An interesting analysis from Barry L. Ritholtz on the opportunities open to news organizations like the NYTimes now that Murdoch is shaking up the WSJ.
Murdoch’s changes are both ambitious and perplexing: He is seeking to shift the Journal’s coverage to include much more politics, more elections, more general government stuff. The Journal itself reported the move to “put short articles on the front page or thefronts of sections that would not continue on inside pages.” The fear that paper might shift rightward in its news coverage is so far unfounded; instead, it is the topics and subjects covered that is what is shifting. Financial news is losing out to Mr. Murdochs first love: Politics.
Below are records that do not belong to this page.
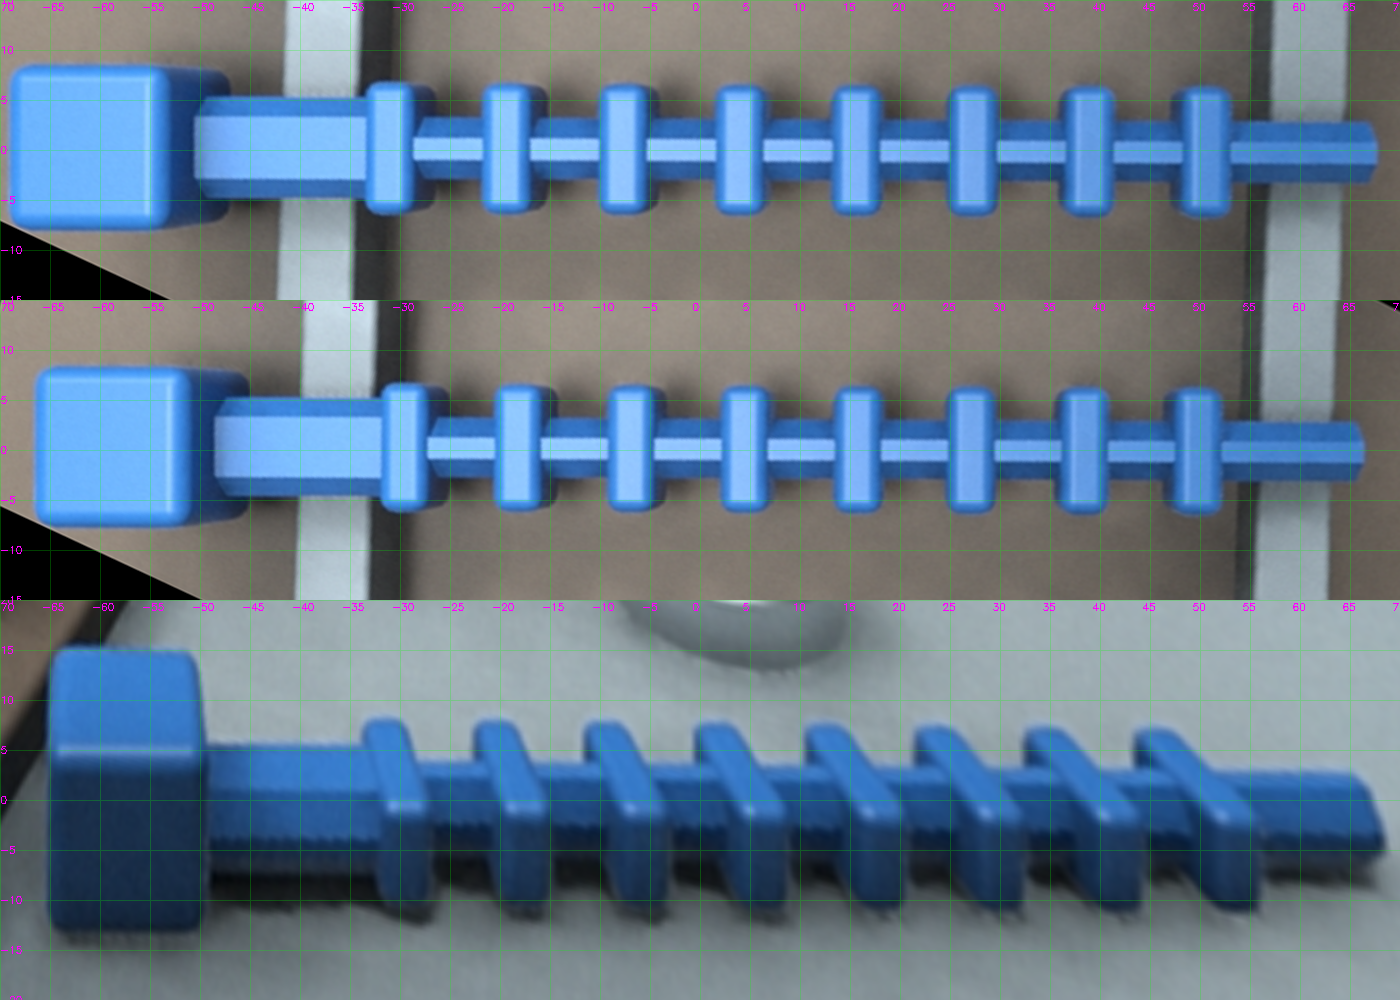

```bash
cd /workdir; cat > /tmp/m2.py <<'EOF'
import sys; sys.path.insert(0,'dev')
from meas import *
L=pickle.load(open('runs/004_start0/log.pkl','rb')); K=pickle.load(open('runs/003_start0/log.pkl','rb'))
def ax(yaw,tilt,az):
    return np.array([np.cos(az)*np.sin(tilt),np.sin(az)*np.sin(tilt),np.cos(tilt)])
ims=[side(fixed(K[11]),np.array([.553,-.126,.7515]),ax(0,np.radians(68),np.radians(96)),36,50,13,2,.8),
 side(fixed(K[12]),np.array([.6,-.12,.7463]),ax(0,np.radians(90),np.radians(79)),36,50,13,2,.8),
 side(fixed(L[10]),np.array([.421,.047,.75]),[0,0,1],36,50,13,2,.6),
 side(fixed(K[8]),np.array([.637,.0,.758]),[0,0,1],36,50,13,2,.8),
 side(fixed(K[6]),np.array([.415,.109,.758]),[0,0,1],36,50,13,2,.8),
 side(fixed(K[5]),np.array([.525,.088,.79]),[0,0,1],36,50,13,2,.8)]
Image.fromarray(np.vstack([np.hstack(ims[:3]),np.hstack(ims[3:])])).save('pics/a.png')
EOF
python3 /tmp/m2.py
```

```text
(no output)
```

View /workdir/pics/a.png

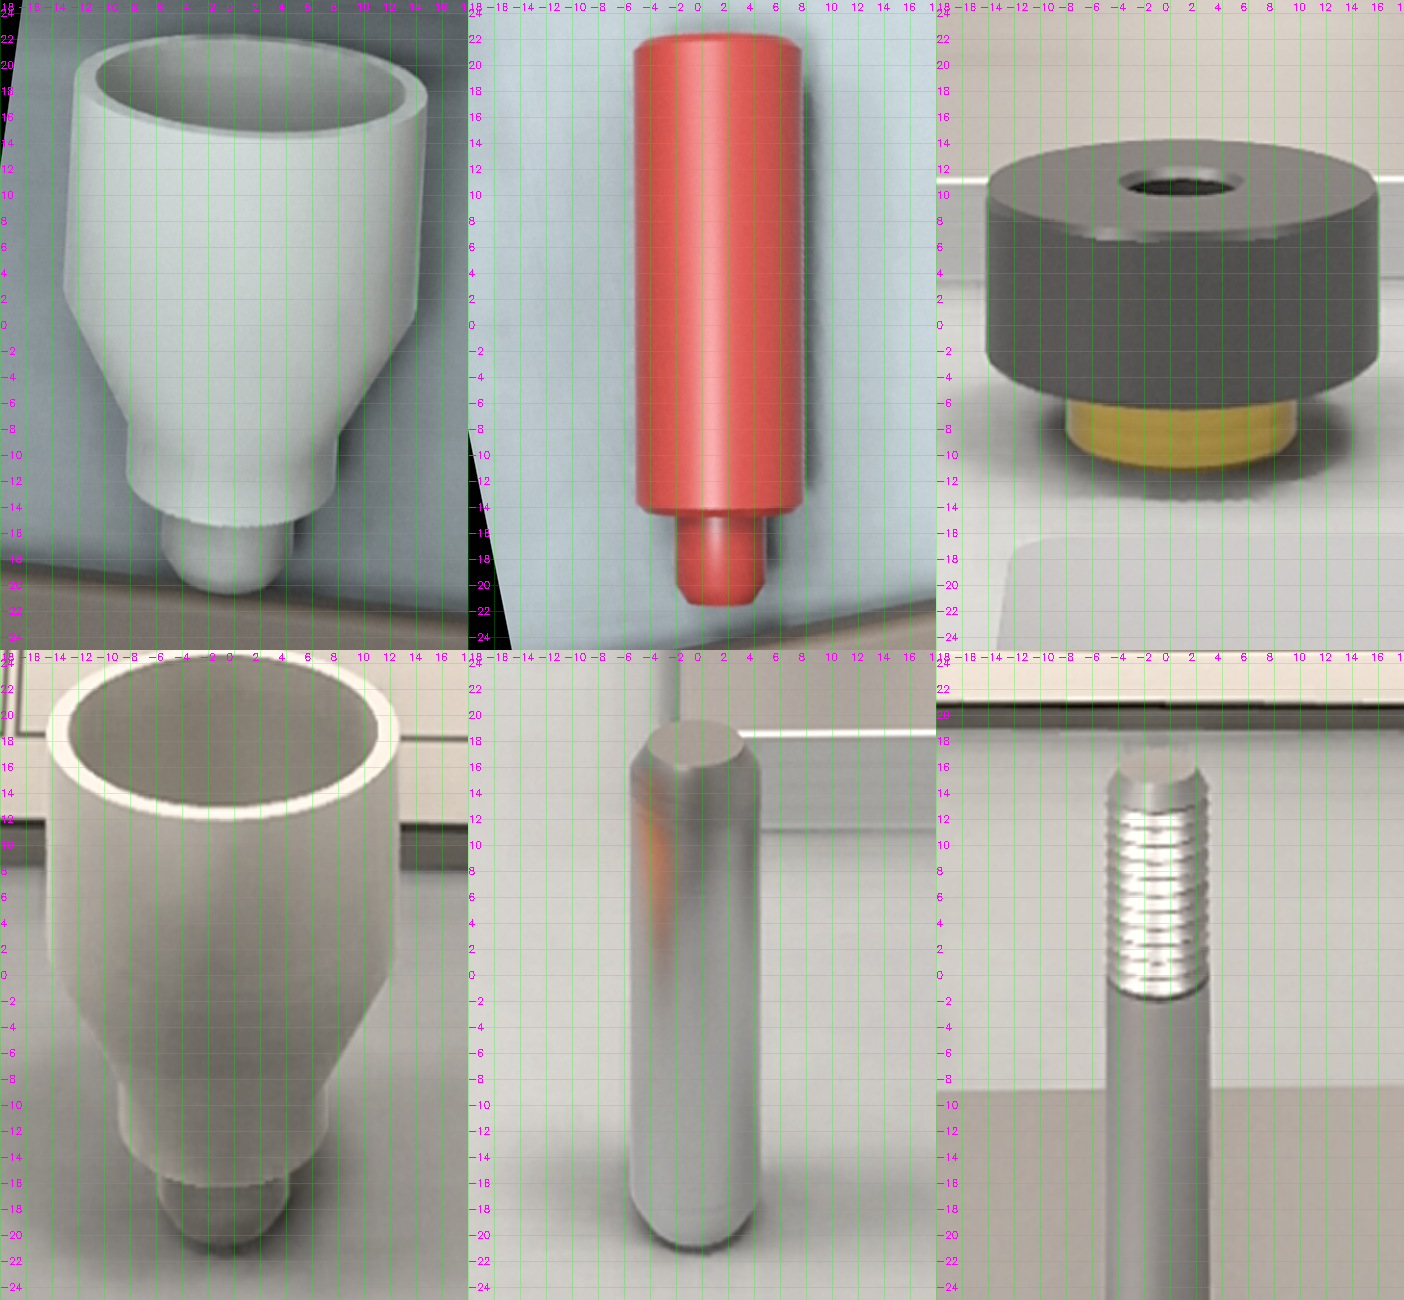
In other words, “De-Financializing” the paper. The coverage looks to becoming less business and finance oriented, and more of a general interest paper — kinda like what the Washington Post and the New York Times already do.
In trying to extend the WSJ’s reach, Murdoch has left its flank open. That creates the opportunity for a shrewd operator to expand their Business news. Hence, the opportunity for the Journal’s competitors, and in particular, the NYT, to go after the Journal’s audience. The business goal would be to capture a significant percentage of the Journal’s expensed subscriptions.
How? First, I would beef up the business pages. Hire additional staff, especially the reporters at the WSJ itself. Second, raid the most popular WSJ blogs. They have some terrific coverage there, and that would carry over to the NYT.com site. Even if unsuccessful in the hires, it makes the operation of the WSJ more costly — a technique not unfamiliar to Murdoch. Expand the business video coverage, using embeddable flash. Lastly, take the very successful Dealbook model — close integration of the blog, newspaper columns, and email list — and clone it to other related business issues: Marketbeat, RealTime Economics, etc.